Выбрать главу

Памяти о. Александра Меня. Беседы в редакции. — “Континент”, 2005, № 1 (123).

По случаю семидесятилетия со дня рождения (январь 1935-го) и пятнадцати лет со дня трагической смерти (сентябрь 1990-го) здесь публикуется интервью Натальи Трауберг и “Кредо” отца Александра Меня (из писем к З. А. Маслениковой ).

— Сегодня приходится слышать, что отец Александр был не столько священником, сколько психотерапевтом. Это одно из серьезных обвинений, которое предъявляется отцу Александру. Церковная ли это община или „клуб по религиозным интересам”? — вот какова претензия к нему.

— Он не считал это духовным водительством. Он считал это психологической помощью. И свою миссию как пастыря он в этом видел тоже — и в высшей степени. И работал как психотерапевт школы Роджерса, хотя никакого Роджерса, может быть, и не знал. Это не единственное, что он делал, но это очень важно. Кстати, он никогда не скрывал (и говорил это кому попало — любому, кто хотел слышать), что многих своих прихожан к покаянию не ведет. Просто не ведет — и всё. И не собирается.

Почему?

— Потому что они умрут. Потому что это убьет их, приведет к новому отчаянию. Отец Александр был деликатен и ничего не делал насильно. Очень многое зависело, конечно, от того, переменится человек или нет. И если в чем он и был повинен, так это в том, что слишком жалел людей. Но он был прав. Он очень много дал людям. Он дал им содержание жизни. Дал чем жить. И он очень хорошо понимал, когда и где бесполезна ортодоксия. И не навязывал ее.

Правда ли, что как духовник он все попускал, все разрешал?

— Нет, это все легенды. Он не был никаким либералом, был очень суровым духовником — когда понимал, что этим человека не убьет. Если же видел, что убьет, он этого просто не делал. <…> Любил людей, которые шли к нему. А люди эти зачастую были очень эгоистичны. И у него хватало на это сил, Бог давал ему сил любить их и жалеть их. Чем они ему, как правило, не отвечали... Зато они его обожали, особенно женщины. Они и создали этот ужасный образ — священника, которому все поклоняются... Потом пройдет время, стремнина унесет все, что не надо, и непременно придет прозрачность” (Наталья Трауберг).

Александр Ревич. Лето в Голицине. Венок сонетов. Стихи. Цена жизни. Размышления поэта. — “Дружба народов”, 2005, № 5 <http://magazines.russ.ru/druzhba> .

Один из героев венка (не правда ли, эта форма стала совсем уж музейной редкостью?) — Арсений Тарковский.

Елена Ржевская. Домашний очаг. Как оно было. — “Дружба народов”, 2005, № 5.

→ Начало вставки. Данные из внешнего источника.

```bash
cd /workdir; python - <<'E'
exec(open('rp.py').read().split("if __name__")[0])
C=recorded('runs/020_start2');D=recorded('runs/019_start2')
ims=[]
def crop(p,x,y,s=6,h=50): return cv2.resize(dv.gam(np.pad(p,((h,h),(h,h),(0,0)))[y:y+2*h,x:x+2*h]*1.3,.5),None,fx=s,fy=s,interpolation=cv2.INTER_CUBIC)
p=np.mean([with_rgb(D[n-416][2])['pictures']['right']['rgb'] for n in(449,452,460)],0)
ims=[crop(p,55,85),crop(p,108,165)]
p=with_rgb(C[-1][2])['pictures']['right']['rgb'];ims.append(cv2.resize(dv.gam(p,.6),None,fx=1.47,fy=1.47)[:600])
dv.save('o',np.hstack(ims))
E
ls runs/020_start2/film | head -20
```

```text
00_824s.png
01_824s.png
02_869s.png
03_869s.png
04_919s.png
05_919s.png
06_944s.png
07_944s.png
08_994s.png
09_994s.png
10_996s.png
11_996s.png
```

Мемуарная, щемящая проза о перипетиях судьбы автора. Детство, война, возвращение с фронта. “Я явилась домой в гимнастерке, подпоясанной командирским ремнем, да с портупеей и бренча наградами, скрывшими растерянность, о которой некому было догадаться. И не было на белом свете никого, к кому я могла бы прильнуть. Кто защитил бы меня неизвестно от чего”. Здесь — Литинститут и ИФЛИ: Слуцкий, Кульчицкий, Коган. Походы в редакции и история первой публикации (особенно запоминается яркий мемуарный этюд об Л. К. Чуковской, работавшей недолго в “Новом мире” у Симонова, и страшные рассказы вдовы поэта Павла Васильева о своем аресте).